The extra time provided Zip with an opportunity to build a stronger pipeline, refine the operating model and prepare for a 2021 launch.

Spotcap

Meanwhile, Spotcap had a lower June quarter due to COVID-19, but with lockdown restrictions easing and small businesses opening, the business did see a take-up in June volumes.

For the fourth quarter, Spotcap recorded a revenue of $2.2 million on $37.3 million in receivables, with $6.5 million in drawdowns over the quarter.

Pocketbook

Finally, the company’s free budget planner and personal finance app, Pocketbook, finished FY20 with around 790,000 users.
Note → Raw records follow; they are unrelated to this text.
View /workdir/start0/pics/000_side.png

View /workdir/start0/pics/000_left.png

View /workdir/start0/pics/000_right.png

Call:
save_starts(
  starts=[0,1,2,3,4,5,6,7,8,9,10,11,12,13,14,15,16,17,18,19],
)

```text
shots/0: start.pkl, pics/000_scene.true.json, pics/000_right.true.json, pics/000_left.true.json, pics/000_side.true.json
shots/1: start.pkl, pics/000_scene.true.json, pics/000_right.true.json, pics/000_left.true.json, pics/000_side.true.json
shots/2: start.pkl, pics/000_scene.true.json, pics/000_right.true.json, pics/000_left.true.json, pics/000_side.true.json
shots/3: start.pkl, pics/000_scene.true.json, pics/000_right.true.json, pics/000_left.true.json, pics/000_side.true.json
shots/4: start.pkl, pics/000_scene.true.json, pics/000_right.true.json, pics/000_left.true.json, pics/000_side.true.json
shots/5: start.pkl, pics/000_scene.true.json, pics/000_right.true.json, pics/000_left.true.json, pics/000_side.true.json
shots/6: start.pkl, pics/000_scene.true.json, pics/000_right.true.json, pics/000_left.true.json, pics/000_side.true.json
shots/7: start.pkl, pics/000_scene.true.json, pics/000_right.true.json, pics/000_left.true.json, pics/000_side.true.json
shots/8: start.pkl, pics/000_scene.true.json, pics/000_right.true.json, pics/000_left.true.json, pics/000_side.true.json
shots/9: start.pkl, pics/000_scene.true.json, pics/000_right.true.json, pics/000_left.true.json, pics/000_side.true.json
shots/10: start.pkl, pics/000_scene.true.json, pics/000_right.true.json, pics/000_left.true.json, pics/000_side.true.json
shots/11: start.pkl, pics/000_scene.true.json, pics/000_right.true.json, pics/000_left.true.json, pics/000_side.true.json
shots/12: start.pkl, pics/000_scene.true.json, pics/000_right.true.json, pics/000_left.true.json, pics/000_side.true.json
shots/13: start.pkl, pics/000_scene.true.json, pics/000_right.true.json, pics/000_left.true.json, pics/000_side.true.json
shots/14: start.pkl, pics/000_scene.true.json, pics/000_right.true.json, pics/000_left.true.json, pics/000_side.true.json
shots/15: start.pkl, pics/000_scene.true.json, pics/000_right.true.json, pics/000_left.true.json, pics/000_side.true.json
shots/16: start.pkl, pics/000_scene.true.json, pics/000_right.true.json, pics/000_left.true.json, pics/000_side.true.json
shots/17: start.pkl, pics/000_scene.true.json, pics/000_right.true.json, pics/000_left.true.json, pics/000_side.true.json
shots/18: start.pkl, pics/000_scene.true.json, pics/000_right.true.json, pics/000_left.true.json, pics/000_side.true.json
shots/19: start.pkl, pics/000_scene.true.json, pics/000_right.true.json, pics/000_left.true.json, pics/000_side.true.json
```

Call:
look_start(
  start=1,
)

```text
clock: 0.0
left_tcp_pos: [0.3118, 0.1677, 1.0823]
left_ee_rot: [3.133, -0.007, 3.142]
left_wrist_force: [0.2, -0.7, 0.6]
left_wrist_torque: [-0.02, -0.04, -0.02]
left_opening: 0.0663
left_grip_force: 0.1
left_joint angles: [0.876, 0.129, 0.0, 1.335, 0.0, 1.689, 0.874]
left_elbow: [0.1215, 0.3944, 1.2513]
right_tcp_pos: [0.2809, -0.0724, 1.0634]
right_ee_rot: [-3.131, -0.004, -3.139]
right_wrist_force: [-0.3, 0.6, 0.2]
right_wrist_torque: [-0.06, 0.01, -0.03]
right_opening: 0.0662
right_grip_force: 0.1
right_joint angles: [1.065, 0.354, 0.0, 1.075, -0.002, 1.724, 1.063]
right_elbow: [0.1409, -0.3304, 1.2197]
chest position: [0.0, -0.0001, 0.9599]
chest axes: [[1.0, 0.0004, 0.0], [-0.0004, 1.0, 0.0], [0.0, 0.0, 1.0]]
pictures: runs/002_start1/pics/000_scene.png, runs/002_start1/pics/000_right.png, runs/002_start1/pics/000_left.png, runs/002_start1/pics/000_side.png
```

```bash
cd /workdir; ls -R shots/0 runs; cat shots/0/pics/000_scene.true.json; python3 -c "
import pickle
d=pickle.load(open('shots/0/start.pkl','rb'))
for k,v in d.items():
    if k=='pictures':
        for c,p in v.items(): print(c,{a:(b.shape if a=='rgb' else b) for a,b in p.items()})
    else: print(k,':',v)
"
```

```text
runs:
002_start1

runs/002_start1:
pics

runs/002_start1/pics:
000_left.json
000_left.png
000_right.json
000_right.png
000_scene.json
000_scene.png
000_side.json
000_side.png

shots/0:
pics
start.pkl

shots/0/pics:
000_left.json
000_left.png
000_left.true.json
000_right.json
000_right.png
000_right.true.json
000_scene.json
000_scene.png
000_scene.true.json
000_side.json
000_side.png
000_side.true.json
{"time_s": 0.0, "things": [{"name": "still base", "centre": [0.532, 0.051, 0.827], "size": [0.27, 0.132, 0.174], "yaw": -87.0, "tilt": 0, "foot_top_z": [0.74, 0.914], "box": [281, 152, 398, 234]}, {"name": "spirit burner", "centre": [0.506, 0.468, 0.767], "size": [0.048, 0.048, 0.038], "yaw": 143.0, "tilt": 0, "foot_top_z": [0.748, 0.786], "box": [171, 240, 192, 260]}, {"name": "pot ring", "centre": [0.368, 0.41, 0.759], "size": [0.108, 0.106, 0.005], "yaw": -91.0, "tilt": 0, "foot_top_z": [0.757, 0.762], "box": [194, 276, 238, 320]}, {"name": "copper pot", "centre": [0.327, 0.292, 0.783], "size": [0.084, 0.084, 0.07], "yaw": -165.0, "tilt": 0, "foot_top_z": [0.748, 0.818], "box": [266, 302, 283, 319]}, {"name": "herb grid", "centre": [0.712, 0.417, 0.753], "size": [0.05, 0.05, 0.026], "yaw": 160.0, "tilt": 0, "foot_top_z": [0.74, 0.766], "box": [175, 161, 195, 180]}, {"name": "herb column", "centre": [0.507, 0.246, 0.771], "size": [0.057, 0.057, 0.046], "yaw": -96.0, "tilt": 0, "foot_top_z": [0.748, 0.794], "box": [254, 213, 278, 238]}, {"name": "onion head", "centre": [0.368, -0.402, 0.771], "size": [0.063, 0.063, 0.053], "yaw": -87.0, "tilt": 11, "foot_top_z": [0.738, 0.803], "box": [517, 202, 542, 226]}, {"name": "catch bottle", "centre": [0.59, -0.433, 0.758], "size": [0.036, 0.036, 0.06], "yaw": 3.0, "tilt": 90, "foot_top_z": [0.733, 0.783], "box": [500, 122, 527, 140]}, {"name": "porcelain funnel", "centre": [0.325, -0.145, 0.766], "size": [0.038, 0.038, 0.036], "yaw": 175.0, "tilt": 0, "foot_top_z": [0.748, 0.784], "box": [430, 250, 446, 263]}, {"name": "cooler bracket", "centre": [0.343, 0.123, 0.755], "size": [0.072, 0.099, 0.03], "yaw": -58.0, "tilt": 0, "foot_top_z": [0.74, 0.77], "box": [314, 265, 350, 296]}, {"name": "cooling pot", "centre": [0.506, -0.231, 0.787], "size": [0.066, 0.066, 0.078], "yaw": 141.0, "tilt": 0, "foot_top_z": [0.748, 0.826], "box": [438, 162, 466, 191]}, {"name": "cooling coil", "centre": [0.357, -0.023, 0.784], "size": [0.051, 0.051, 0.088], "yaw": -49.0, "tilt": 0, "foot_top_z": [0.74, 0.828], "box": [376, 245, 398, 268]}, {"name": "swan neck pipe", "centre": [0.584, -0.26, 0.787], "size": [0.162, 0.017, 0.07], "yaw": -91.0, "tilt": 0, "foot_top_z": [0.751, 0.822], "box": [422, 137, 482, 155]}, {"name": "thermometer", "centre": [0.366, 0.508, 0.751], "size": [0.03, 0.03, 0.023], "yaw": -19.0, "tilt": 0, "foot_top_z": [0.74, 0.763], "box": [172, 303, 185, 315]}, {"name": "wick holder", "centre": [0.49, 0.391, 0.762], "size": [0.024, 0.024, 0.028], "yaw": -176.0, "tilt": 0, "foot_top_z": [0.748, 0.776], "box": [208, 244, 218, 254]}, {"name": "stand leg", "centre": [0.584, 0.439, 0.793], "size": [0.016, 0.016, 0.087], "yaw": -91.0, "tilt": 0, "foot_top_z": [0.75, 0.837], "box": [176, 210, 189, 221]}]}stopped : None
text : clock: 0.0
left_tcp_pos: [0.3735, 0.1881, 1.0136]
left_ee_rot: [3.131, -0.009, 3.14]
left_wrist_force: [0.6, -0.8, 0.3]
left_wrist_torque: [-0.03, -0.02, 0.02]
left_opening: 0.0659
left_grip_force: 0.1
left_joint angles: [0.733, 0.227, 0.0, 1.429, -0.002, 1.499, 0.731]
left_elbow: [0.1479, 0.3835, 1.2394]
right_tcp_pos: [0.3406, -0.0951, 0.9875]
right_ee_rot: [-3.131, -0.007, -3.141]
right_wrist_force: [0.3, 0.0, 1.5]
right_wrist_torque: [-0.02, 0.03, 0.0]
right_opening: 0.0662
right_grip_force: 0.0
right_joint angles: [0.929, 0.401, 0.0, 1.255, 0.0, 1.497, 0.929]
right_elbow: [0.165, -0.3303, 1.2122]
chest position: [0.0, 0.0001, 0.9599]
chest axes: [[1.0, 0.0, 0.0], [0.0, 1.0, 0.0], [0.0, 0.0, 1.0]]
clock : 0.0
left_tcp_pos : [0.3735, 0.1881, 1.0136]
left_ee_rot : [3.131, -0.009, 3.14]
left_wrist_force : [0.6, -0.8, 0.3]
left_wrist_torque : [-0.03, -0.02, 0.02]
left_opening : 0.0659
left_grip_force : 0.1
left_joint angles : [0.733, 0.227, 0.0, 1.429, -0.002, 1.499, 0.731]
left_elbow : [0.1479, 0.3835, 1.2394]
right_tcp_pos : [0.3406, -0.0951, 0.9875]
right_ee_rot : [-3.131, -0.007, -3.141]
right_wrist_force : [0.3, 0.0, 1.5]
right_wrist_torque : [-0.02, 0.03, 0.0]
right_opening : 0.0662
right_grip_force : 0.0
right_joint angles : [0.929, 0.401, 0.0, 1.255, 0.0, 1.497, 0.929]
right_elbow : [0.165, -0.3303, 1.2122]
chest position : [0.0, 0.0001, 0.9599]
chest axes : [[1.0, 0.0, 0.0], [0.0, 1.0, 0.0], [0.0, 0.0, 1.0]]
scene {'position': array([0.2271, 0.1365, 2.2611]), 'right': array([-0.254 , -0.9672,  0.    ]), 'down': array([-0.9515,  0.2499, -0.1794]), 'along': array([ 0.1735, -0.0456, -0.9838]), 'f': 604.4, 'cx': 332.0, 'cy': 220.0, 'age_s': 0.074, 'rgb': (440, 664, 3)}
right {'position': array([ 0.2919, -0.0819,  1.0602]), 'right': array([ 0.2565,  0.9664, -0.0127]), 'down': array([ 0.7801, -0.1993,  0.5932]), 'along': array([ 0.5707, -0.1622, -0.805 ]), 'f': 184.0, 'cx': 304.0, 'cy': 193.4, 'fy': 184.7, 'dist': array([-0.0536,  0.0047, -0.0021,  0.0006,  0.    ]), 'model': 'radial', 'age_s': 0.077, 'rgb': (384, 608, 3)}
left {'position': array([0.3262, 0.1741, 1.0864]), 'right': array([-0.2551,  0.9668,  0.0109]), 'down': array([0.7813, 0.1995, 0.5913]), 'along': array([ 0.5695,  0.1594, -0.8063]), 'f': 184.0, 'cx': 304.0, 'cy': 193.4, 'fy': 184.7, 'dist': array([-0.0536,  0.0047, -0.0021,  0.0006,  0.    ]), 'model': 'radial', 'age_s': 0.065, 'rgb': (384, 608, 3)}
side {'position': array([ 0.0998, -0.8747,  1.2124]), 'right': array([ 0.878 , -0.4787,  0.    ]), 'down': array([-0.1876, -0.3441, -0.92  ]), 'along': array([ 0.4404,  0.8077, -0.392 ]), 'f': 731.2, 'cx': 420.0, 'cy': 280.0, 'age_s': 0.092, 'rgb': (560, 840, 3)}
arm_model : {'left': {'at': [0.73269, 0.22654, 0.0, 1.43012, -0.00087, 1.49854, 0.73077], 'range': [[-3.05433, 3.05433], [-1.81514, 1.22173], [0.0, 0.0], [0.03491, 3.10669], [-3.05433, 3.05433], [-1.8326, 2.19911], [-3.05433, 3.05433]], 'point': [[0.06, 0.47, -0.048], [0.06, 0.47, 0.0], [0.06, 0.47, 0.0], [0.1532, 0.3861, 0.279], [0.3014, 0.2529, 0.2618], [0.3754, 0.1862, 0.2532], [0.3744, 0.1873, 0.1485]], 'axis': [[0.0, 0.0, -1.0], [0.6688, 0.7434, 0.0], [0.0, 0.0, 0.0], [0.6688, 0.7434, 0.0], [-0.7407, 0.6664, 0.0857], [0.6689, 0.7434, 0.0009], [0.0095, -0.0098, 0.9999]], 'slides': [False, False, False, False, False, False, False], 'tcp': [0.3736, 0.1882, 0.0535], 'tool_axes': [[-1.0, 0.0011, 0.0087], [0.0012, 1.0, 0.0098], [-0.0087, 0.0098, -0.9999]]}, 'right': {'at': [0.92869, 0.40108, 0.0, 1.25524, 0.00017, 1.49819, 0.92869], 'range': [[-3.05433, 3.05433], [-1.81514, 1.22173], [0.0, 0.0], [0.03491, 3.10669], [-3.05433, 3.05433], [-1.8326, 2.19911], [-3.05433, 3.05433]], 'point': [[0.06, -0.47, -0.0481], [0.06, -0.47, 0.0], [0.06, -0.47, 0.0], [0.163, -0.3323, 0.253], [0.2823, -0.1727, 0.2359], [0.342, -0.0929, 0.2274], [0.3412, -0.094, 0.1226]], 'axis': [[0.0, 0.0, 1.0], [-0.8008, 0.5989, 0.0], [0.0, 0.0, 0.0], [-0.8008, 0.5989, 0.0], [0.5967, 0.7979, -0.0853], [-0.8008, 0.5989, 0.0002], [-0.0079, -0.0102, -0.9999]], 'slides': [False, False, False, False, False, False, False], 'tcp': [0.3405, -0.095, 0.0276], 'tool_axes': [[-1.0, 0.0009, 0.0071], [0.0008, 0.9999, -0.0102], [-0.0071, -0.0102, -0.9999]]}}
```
Zip is aiming to launch an updated version of the app, Pocketbook 2.0, next month. The app is currently in its final testing stages.

Zip Co’s Managing Director and CEO, Larry Diamond, is very pleased with the results, particularly in the fourth quarter, and said that COVID-19 was a big test for the company.

“The business model was tested during COVID-19 and proved extremely resilient — in terms of transaction volume, strong revenue mix and outstanding customer repayment performance,” he said.

“Zip is well funded and uniquely positioned to continue to trade and grow in the current environment,” he added.

Despite this positive news, Zip is down 6.96 per cent on the market today and is trading for $6.55 each at 1:01 pm AEST.